Syekh Muhammad Irfa’i Nahrowi An-Naqsyabandi menjelaskan bahwa umat mesti membedakan dgn tegas yg mana ulama dan yg mana sekadar khutaba’ (penceramah).
“Jangan kaburkan istilah ulama dgn khutaba, sabda Rasulullah, sebagaimana diperingatankan oleh Sahabat Ibnu Mas’ud RA, “Sesungguhnya kalian sekarang ini pada zaman yang masih banyak ulamanya, sedikit tukang ceramahnya. Dan sesungguhnya setelah kalian akan datang suatu zaman yg banyak tukang ceramahnya dan sedikit ulamanya,” tuturnya, pada kesempatan ngaji sore di Pesantren Qoshrul Arifin Kasepuhan Atas Angin, Cikoneng, Ciamis.

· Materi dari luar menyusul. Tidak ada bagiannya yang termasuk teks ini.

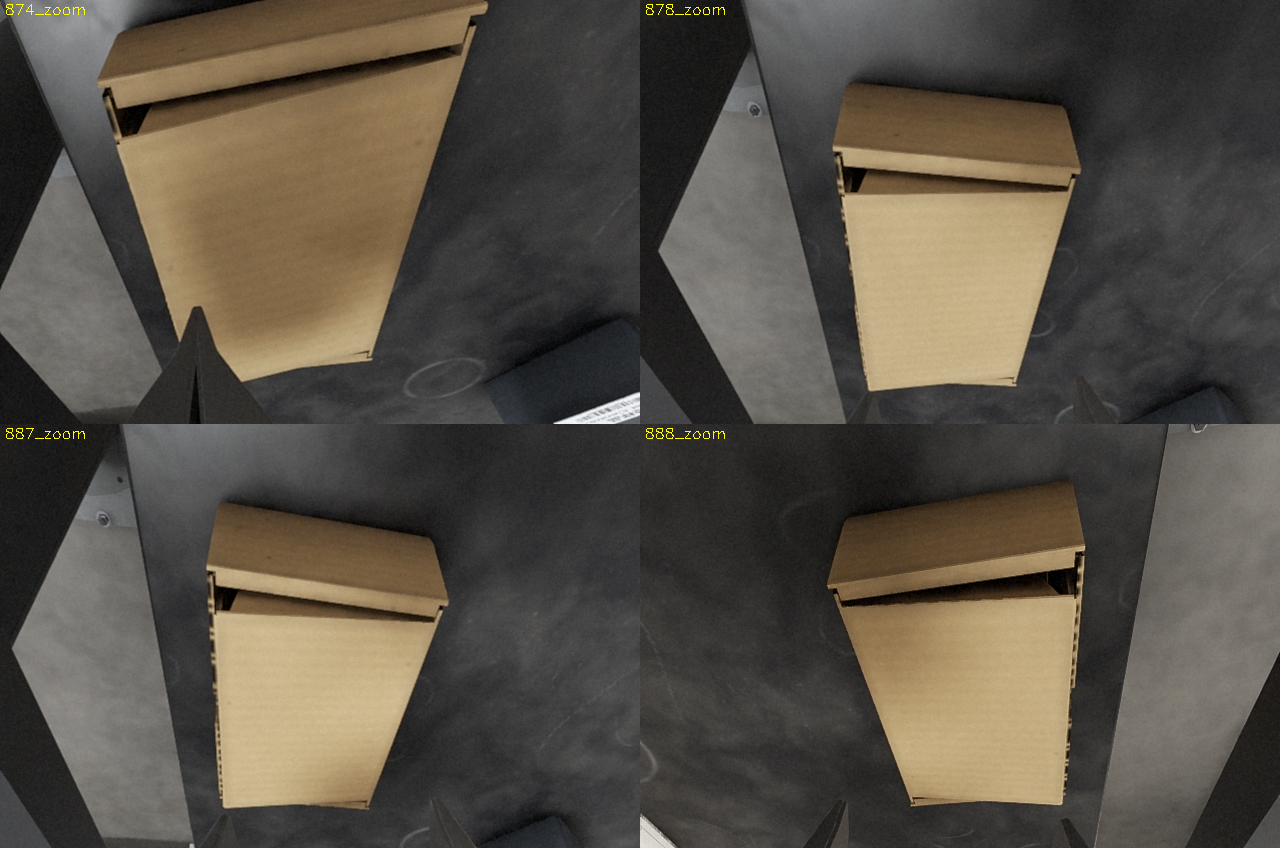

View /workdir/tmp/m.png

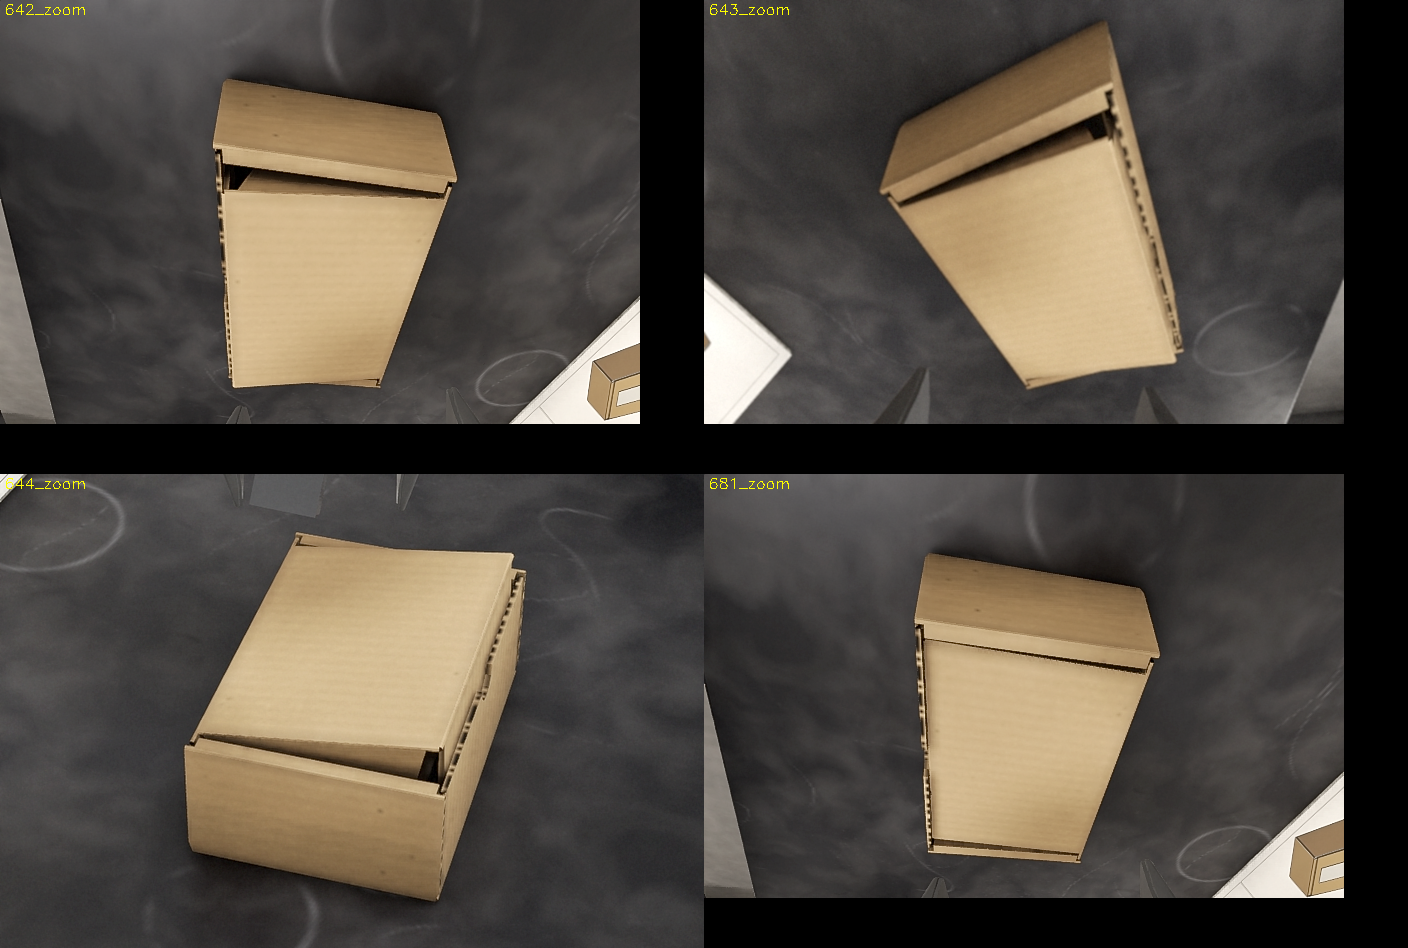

Kemudian beliau membacakan surat Al-Fathir: 28.
“Ulama itu pewaris Nabi, sementara Nabi kita tidak memiliki tutur kata yang fahisy dan tidak pula mutafahisy (keji, jorok dan menyakitkan hati). Bisakah orang seperti itu dikatakan ulama?” Mencaci-maki sesembahan selain Allah saja tidak boleh, kenapa mencaci-maki sesama Muslim, sesama anak bangsa?” tanya beliau menyirat keprihatinan.
Seandainya orang yg berkata keji, jorok dan menyakitkan hati dikatakan ulama, mereka termasuk ulama apa namanya? Apakah tidak lebih baik seandainya gelar ulama itu biar Allah saja yg memberikannya, tegasnya.
“Mari kita pahami Islam; Al-Qur’an dan Al-Hadits sampai hakikatnya. Jangan sekadar kulitnya saja. Demikianlah agar hati kita tidak keras, sekeras batu bahkan lebih, dan agar kiblat pandang awamul muslimin tepat (tidak salah),” tutur Mursyid Tarekat Naqsyabandiyah Khalidiyah ini lebih memperjelas.
Kyai yg didapuk menjadi anggota Dewan Khas PB Majelis Dzikir Hubbul Wathon (MDHW) ini mengajak agar melakukan mujahadah untuk memperbaiki diri.